In her book The Rite of Sodomy, author Randy Engel documented the fruits of Hubbard's open-door policy:

[T]hroughout the 1980s and 1990s, the Diocese of Albany was plagued with clerical and religious sex scandals including homosexual priests with live-in lovers; priests dying of AIDS from homosexual affairs; a lesbian nun who underwent artificial insemination; a priest who underwent a sex-change operation; and numerous offiical cover-ups of clerical sex abuse cases that involved under-the-table payoffs to victims in the form of untraceable checks.

Father Minkler died mysteriously in 2004. His death was officially ruled a suicide.
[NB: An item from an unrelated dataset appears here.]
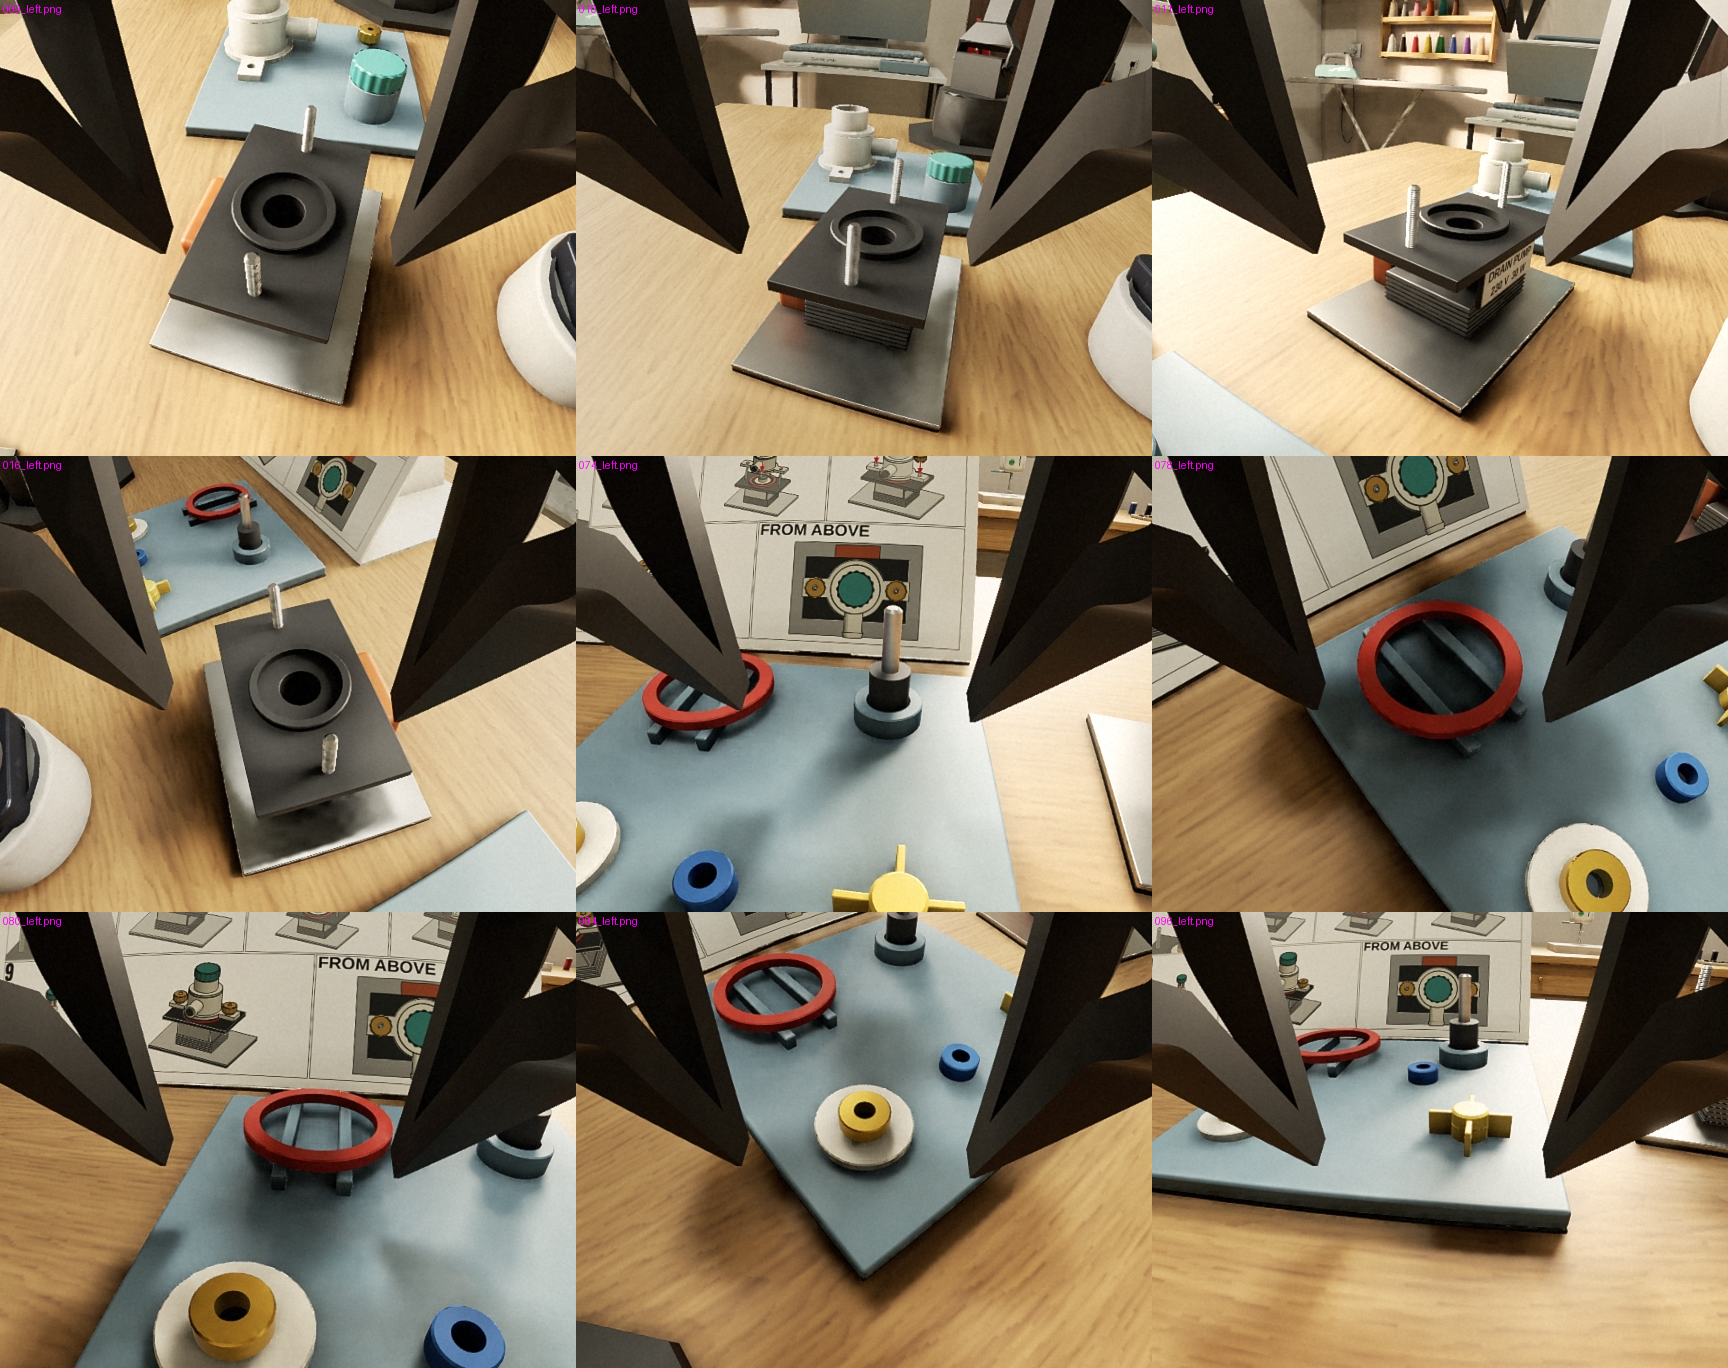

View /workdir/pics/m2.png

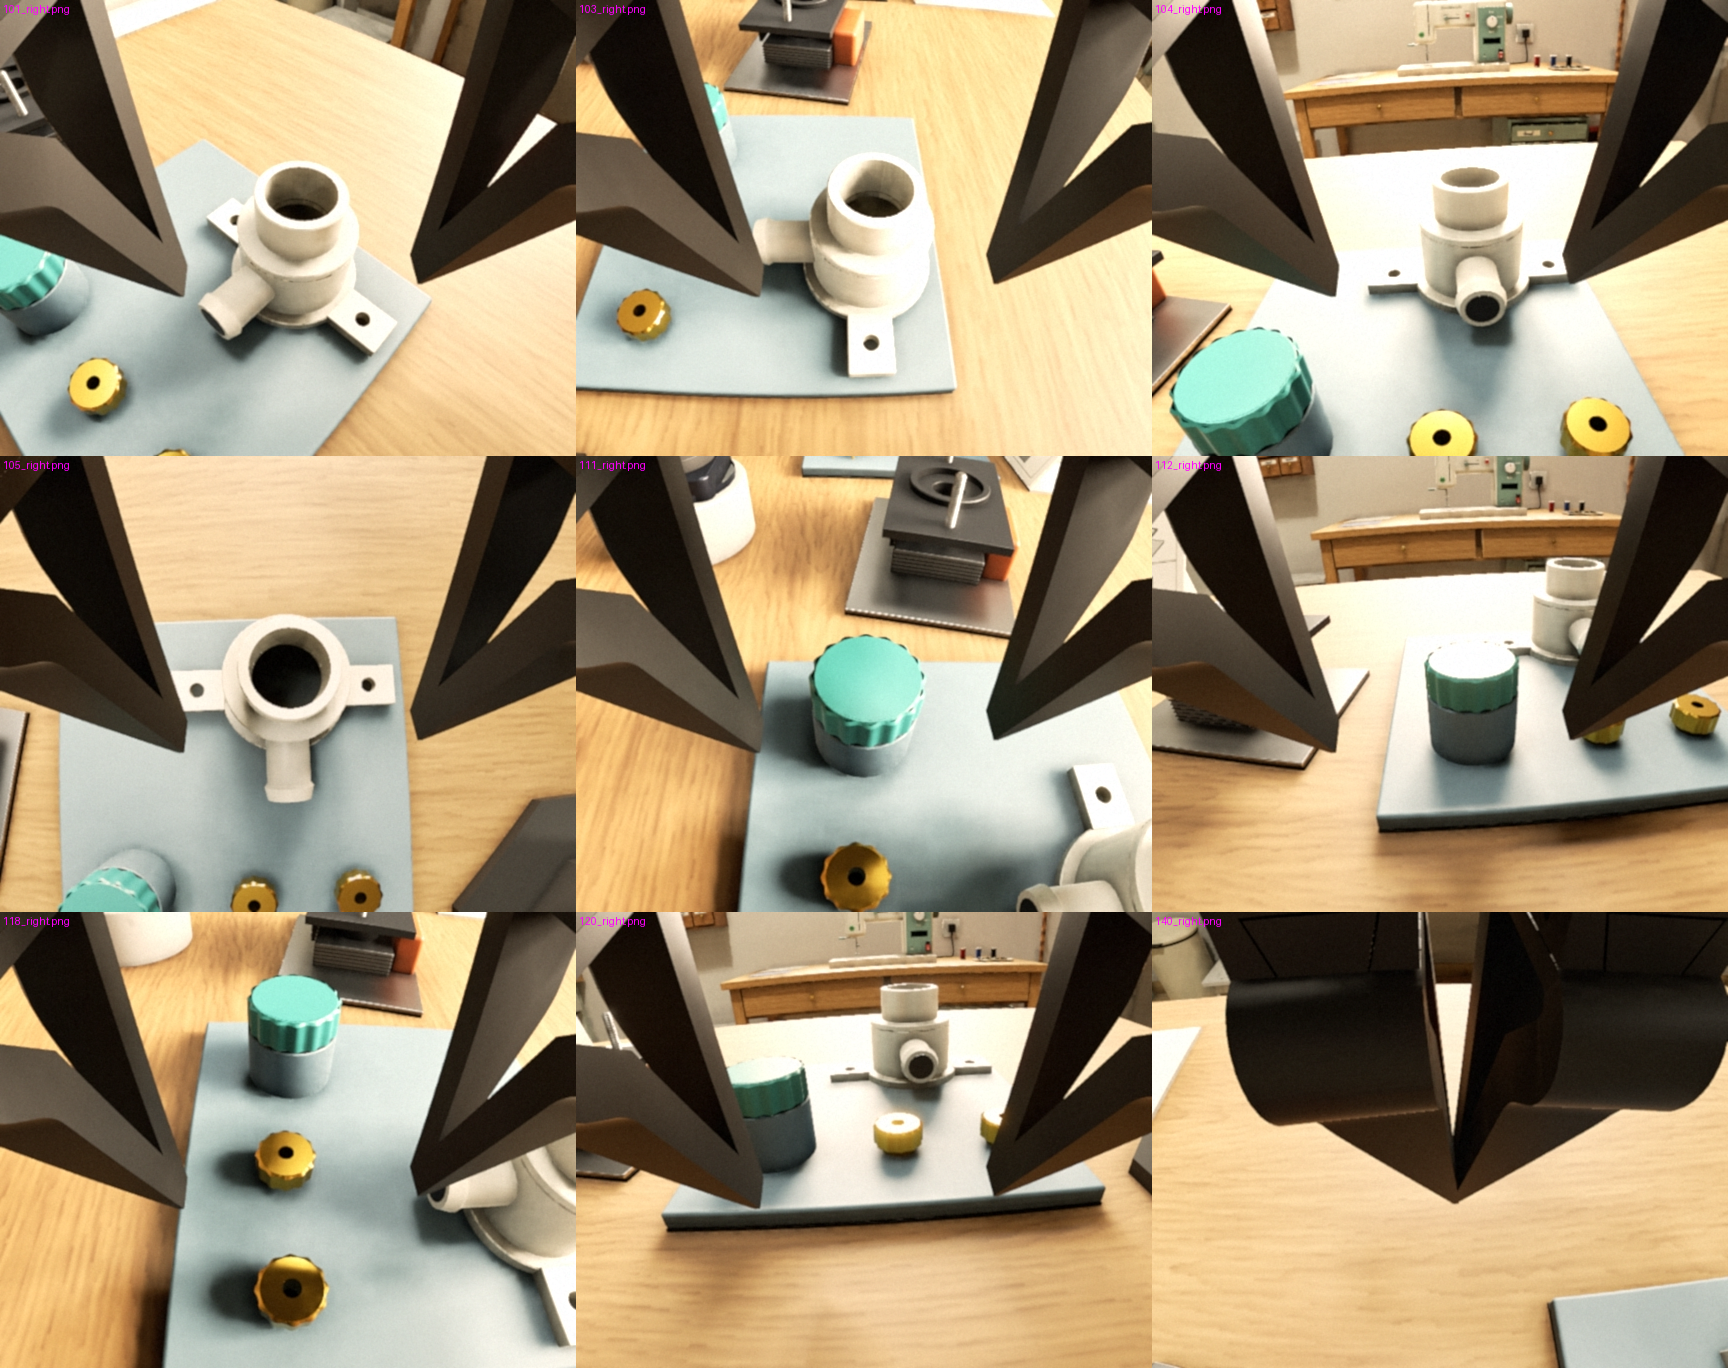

Like then-Bp. Donald Wuerl of Pittsburgh, Hubbard presented himself as tough on predator priests, but like Wuerl and Broderick, he covered up clerical sex abuse by shuffling sex abusers from parish to parish.
He has also been dogged by allegations of homosexuality — accused of soliciting at least two gay prostitutes during his episcopate.
Hubbard in the early years of his episcopate
Hubbard is linked to Thomas Zalay, a Catholic who in 1978 committed suicide at age 25.
In February 2004, Zalay's brother Andrew discovered a letter his brother wrote just before killing himself.
Zalay described being groomed and pressured into sex with Hubbard, saying Hubbard justified homosexual acts by suggesting the Bible defined celibacy as avoiding sexual contact with women.
But Zalay rejected the bishop's attempts to excuse the behavior — he recognized that homosexual acts are sinful.
In his letter, Zalay said he didn't consider himself homosexual and explained he wanted to get away from Hubbard.
Zalay felt the only way to escape Hubbard's grasp was suicide. On April 19, 1978, he set himself on fire and burned to death at his parent's home in Albany.
Hubbard denied involvement with Zalay in a press conference. But the next day, Anthony Bonneau stepped forward with claims that he'd had sex with Hubbard at least twice in the 1970s as a teenage runaway. The encounters, he said, happened in Albany's Washington Park, a gay cruising spot for anonymous sex.
The bishop denied Bonneau's allegations, but shortly after, Judy Berben, wife of deceased Albany police officer Sgt. Joseph W. Berben, testified in a sworn affidavit that in the late 1970s her husband encountered Hubbard parked in Washington Park with an adolescent boy in drag. Sergeant Berben did not arrest Hubbard, owing to his position as bishop.
An intensive investigation, led by former prosecutor Mary Jo White, followed the allegations. It concluded with a 200-page report clearing Hubbard of allegations of sexual misconduct, citing "no credible evidence."
Hubbard with pro-gay Rochester Bp. Matthew Clark
Hubbard also played a dubious role at the U.S. bishops' June 2002 meeting in Dallas on clerical sex abuse.
It is now known that disgraced former Cdl. Theodore McCarrick torpedoed the Dallas Charter establishing provisions for accountability and transparency to better protect minors from predator priests. Together with allies among his brother bishops, McCarrick — a serial sexual predator — deliberately diluted the Dallas Charter, apparently tailoring the documents to protect himself and others like him after decades of abusing seminarians. In the original draft, the provisions bound all "clerics" — not just priests and deacons, but bishops, as well. But the Dallas Charter was redesigned to exclude bishops from accountability, critics say, precisely because the bishops wanted it that way.

Hubbard, meanwhile, fought even the watered-down Dallas Charter draft. The only bishop to oppose the document's "zero-tolerance" provisions, Hubbard floated an amendment that would have allowed "discretion" in handling predator priests. His amendment didn't pass, but three months later, the U.S. Conference of Catholic Bishops consoled Hubbard by appointing him to their committee on sexual abuse.
Hubbard stepped down as bishop in 2014. During his 37-year episcopate, Hubbard paid out millions of dollars of his parishioners' money to settle sex abuse claims, even as he continued to indulge the very network of homosexual priests he helped create.